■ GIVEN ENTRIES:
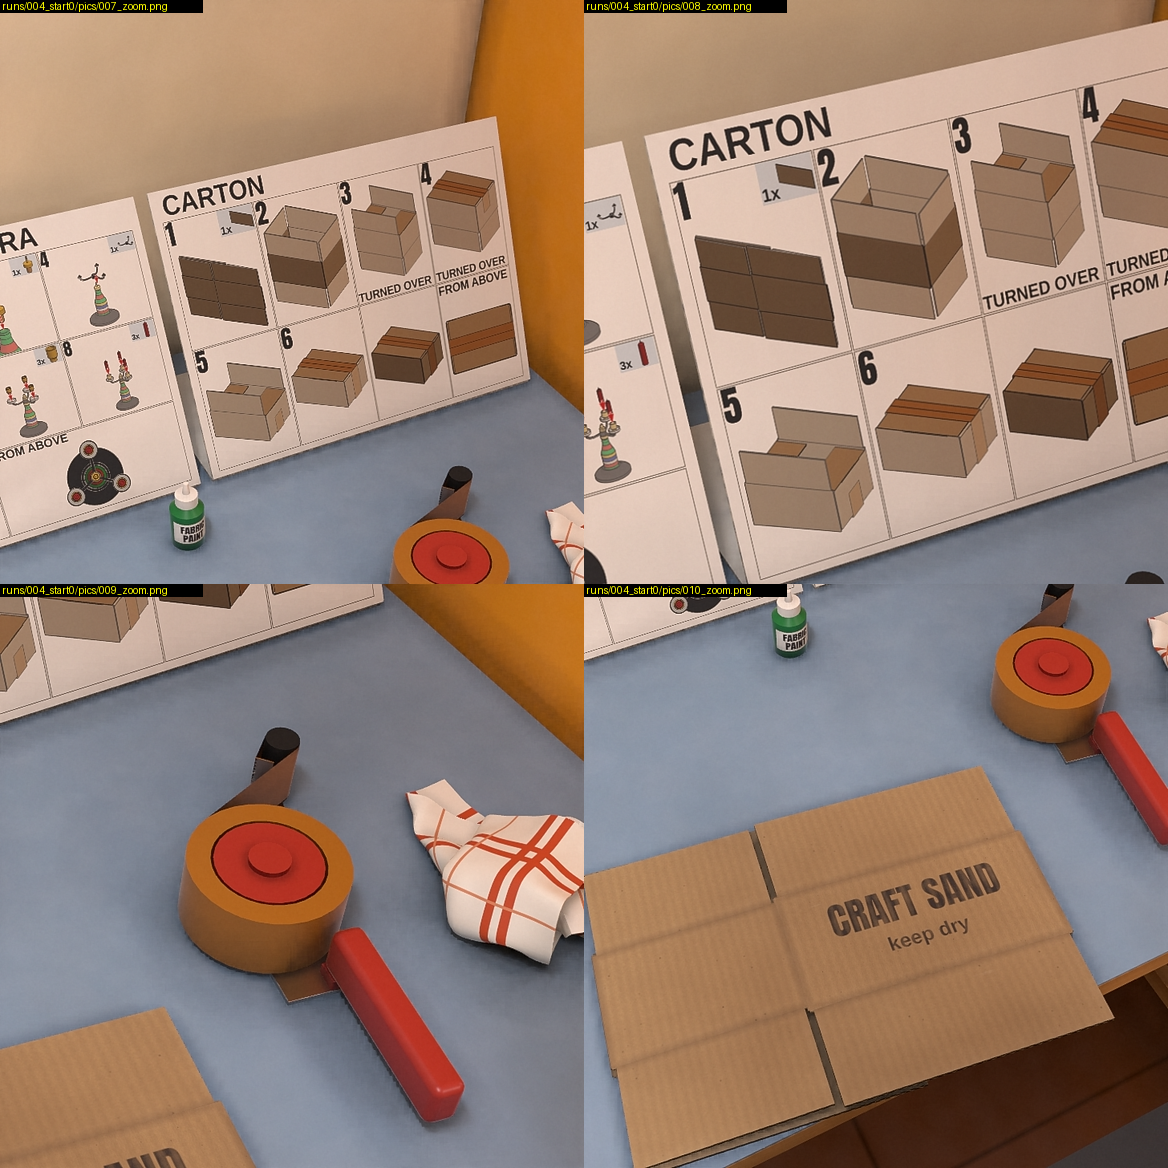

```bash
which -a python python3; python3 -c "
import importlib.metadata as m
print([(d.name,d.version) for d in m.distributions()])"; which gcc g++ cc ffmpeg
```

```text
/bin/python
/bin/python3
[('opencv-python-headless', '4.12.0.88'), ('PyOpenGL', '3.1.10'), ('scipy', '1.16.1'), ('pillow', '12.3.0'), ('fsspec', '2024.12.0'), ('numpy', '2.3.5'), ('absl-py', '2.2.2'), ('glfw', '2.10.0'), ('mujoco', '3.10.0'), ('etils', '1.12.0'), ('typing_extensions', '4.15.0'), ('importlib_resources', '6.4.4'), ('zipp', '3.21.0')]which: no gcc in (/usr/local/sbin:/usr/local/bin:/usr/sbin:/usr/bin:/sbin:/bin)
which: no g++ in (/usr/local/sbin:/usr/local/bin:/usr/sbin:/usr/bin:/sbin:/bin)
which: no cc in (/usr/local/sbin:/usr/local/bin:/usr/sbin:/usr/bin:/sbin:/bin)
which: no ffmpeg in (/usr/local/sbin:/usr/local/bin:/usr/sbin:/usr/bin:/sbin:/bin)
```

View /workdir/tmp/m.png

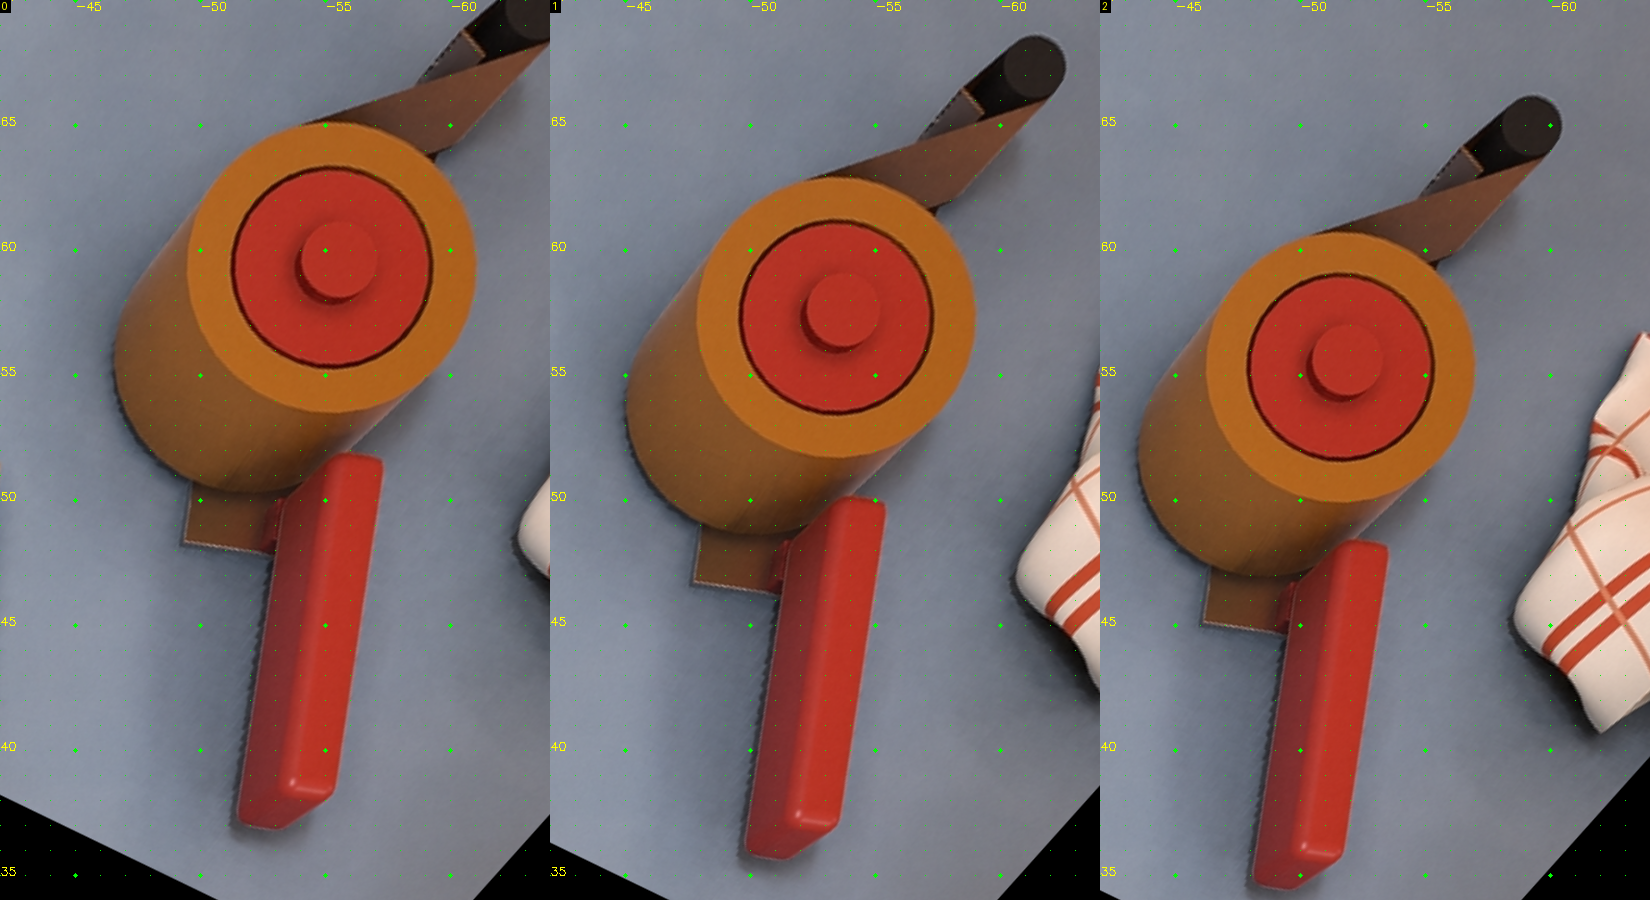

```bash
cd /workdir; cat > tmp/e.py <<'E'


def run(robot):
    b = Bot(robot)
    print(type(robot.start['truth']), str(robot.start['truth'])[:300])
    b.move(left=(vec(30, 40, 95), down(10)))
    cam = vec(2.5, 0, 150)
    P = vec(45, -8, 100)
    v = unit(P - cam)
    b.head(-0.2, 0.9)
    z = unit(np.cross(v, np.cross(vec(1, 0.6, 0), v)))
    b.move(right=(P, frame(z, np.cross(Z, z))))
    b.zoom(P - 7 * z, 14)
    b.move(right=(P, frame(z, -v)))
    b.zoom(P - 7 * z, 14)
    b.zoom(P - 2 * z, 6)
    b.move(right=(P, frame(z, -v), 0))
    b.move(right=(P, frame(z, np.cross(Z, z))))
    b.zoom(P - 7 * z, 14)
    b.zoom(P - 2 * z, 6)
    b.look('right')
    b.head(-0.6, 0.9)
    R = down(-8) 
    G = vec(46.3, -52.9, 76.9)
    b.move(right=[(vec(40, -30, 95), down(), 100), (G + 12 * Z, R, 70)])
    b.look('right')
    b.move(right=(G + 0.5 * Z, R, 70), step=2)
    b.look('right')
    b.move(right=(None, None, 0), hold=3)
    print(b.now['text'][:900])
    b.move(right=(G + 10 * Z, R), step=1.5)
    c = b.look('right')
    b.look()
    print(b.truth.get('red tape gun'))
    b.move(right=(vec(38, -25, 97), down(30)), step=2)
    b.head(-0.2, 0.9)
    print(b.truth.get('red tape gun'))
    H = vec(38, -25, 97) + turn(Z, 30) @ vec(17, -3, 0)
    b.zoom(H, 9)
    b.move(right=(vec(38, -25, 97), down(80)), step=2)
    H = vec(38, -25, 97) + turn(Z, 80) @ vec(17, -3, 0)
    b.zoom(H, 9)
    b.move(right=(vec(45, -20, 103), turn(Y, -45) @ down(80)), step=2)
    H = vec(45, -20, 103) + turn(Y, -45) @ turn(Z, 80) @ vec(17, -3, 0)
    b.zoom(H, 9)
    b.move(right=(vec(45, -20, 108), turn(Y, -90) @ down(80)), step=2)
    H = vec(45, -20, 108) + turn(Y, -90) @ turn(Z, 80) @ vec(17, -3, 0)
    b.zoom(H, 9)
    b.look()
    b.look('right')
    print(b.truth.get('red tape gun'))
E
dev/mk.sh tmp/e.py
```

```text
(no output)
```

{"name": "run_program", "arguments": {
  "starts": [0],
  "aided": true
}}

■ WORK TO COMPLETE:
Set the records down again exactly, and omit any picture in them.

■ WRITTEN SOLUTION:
```bash
which -a python python3; python3 -c "
import importlib.metadata as m
print([(d.name,d.version) for d in m.distributions()])"; which gcc g++ cc ffmpeg
```

```text
/bin/python
/bin/python3
[('opencv-python-headless', '4.12.0.88'), ('PyOpenGL', '3.1.10'), ('scipy', '1.16.1'), ('pillow', '12.3.0'), ('fsspec', '2024.12.0'), ('numpy', '2.3.5'), ('absl-py', '2.2.2'), ('glfw', '2.10.0'), ('mujoco', '3.10.0'), ('etils', '1.12.0'), ('typing_extensions', '4.15.0'), ('importlib_resources', '6.4.4'), ('zipp', '3.21.0')]which: no gcc in (/usr/local/sbin:/usr/local/bin:/usr/sbin:/usr/bin:/sbin:/bin)
which: no g++ in (/usr/local/sbin:/usr/local/bin:/usr/sbin:/usr/bin:/sbin:/bin)
which: no cc in (/usr/local/sbin:/usr/local/bin:/usr/sbin:/usr/bin:/sbin:/bin)
which: no ffmpeg in (/usr/local/sbin:/usr/local/bin:/usr/sbin:/usr/bin:/sbin:/bin)
```

View /workdir/tmp/m.png


```bash
cd /workdir; cat > tmp/e.py <<'E'


def run(robot):
    b = Bot(robot)
    print(type(robot.start['truth']), str(robot.start['truth'])[:300])
    b.move(left=(vec(30, 40, 95), down(10)))
    cam = vec(2.5, 0, 150)
    P = vec(45, -8, 100)
    v = unit(P - cam)
    b.head(-0.2, 0.9)
    z = unit(np.cross(v, np.cross(vec(1, 0.6, 0), v)))
    b.move(right=(P, frame(z, np.cross(Z, z))))
    b.zoom(P - 7 * z, 14)
    b.move(right=(P, frame(z, -v)))
    b.zoom(P - 7 * z, 14)
    b.zoom(P - 2 * z, 6)
    b.move(right=(P, frame(z, -v), 0))
    b.move(right=(P, frame(z, np.cross(Z, z))))
    b.zoom(P - 7 * z, 14)
    b.zoom(P - 2 * z, 6)
    b.look('right')
    b.head(-0.6, 0.9)
    R = down(-8) 
    G = vec(46.3, -52.9, 76.9)
    b.move(right=[(vec(40, -30, 95), down(), 100), (G + 12 * Z, R, 70)])
    b.look('right')
    b.move(right=(G + 0.5 * Z, R, 70), step=2)
    b.look('right')
    b.move(right=(None, None, 0), hold=3)
    print(b.now['text'][:900])
    b.move(right=(G + 10 * Z, R), step=1.5)
    c = b.look('right')
    b.look()
    print(b.truth.get('red tape gun'))
    b.move(right=(vec(38, -25, 97), down(30)), step=2)
    b.head(-0.2, 0.9)
    print(b.truth.get('red tape gun'))
    H = vec(38, -25, 97) + turn(Z, 30) @ vec(17, -3, 0)
    b.zoom(H, 9)
    b.move(right=(vec(38, -25, 97), down(80)), step=2)
    H = vec(38, -25, 97) + turn(Z, 80) @ vec(17, -3, 0)
    b.zoom(H, 9)
    b.move(right=(vec(45, -20, 103), turn(Y, -45) @ down(80)), step=2)
    H = vec(45, -20, 103) + turn(Y, -45) @ turn(Z, 80) @ vec(17, -3, 0)
    b.zoom(H, 9)
    b.move(right=(vec(45, -20, 108), turn(Y, -90) @ down(80)), step=2)
    H = vec(45, -20, 108) + turn(Y, -90) @ turn(Z, 80) @ vec(17, -3, 0)
    b.zoom(H, 9)
    b.look()
    b.look('right')
    print(b.truth.get('red tape gun'))
E
dev/mk.sh tmp/e.py
```

```text
(no output)
```

{"name": "run_program", "arguments": {
  "starts": [0],
  "aided": true
}}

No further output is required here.